The internet's obsession with protein is over, and another macronutrient has taken its throne: fibre.
While TikTok spent a fair share of time obsessing over hitting protein goals, the next biggest trend is trying to cram in every last gram of fibre in what's being called 'fibremaxxing'.
Ensuring you have enough fibre is vital to your diet, and we should all be aiming for 30g a day. But the extreme nature of trends like this always begs the question: is it beneficial, or just another obsession of the moment?
Rob Hobson, nutritionist and spokesperson for Bio-Kult, warns that a sudden increase in fibre could have negative side-effects.
"If you go from a low to a very high fibre intake too quickly, it can lead to bloating, gas, cramps and even interfere with the absorption of minerals like iron, calcium and zinc," he states.
Furthermore, people who have sensitive guts or with conditions such as IBS could find that high-fibre diets, especially from fermentable fibres, can trigger their symptoms.
Rob adds: "The problem with something like fibremaxxing is that whilst it taps into something positive, which is the fact that most people in the UK aren't getting nearly enough fibre, nutrition should be about balance and not extremes.
"It is a classic case of taking a good nutrition message and pushing it to the extreme, which is something that happens far too often in the wellness world."
Ultimately, Rob's verdict on the trend is a little complicated: while it's good that more people are learning about the benefits of fibre, any kind of dramatic dietary change can be incredibly harmful.
"Fibre supports gut health, blood sugar balance, cholesterol levels, reduces the risk of heart disease and even helps with feeling full," he notes, "so increasing fibre at each meal can be beneficial, but it needs to be done gradually and as part of a balanced diet."
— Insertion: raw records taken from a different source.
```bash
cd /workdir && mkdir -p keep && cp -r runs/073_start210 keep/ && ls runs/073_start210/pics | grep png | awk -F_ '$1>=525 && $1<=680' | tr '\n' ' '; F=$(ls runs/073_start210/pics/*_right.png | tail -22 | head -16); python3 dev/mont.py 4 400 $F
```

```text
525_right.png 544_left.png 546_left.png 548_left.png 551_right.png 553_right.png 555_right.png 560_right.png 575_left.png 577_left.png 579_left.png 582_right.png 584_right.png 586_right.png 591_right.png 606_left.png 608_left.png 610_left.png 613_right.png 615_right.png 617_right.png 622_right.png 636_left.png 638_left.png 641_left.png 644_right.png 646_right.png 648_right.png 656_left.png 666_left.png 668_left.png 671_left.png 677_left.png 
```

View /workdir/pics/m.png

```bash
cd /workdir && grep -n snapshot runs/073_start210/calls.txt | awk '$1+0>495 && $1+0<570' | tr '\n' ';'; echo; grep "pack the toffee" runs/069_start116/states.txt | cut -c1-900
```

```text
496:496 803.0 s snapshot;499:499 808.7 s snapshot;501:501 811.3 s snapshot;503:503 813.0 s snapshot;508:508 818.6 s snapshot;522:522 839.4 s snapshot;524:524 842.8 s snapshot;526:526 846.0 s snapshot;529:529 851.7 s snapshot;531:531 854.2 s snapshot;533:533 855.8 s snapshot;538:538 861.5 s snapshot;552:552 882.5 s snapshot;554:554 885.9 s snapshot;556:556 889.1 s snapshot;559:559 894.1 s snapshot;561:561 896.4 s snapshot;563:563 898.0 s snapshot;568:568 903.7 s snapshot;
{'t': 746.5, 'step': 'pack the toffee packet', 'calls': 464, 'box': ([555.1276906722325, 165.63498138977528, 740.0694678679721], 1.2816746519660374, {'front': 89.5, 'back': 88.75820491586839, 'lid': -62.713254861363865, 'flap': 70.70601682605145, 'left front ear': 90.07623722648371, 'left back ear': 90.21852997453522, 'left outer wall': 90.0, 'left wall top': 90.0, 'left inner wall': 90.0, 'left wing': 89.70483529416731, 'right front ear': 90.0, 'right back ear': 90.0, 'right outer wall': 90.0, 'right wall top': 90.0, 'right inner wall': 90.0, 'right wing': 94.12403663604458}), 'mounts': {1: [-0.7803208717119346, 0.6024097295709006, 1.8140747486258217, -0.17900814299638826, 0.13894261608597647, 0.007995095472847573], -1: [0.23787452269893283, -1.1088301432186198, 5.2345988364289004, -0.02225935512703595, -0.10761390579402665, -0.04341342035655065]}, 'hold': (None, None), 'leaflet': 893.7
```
He continues: "The key is to build up slowly and make sure you're drinking enough water. Aim for the recommended 30g a day, but do it through a variety of plant-based foods like veg, fruit, beans, pulses, nuts, seeds and wholegrains. Fibre is brilliant for gut health, but it's about consistency and variety."
Easy ways to get fibre into your diet
When it comes to incorporating more fibre into your meals, the process is much simpler than it seems, and a lot of our pantry staples can be incredibly helpful.
Legumes and wholegrain foods especially are incredibly high in fibre: a half cup of lentils contains 7.8 grams of fibre, while a half cup of oats has 4 grams.
Alternatively, even your regular fruits and vegetables, with berries and artichokes being particularly fibrous, are a great source. Nuts and seeds, including chia, flax and almonds, are also notably high in fibre.
As always, remember to increase your intake slowly when incorporating these foods, while drinking plenty of water to make it all work more effectively and prevent any digestive discomfort that may come.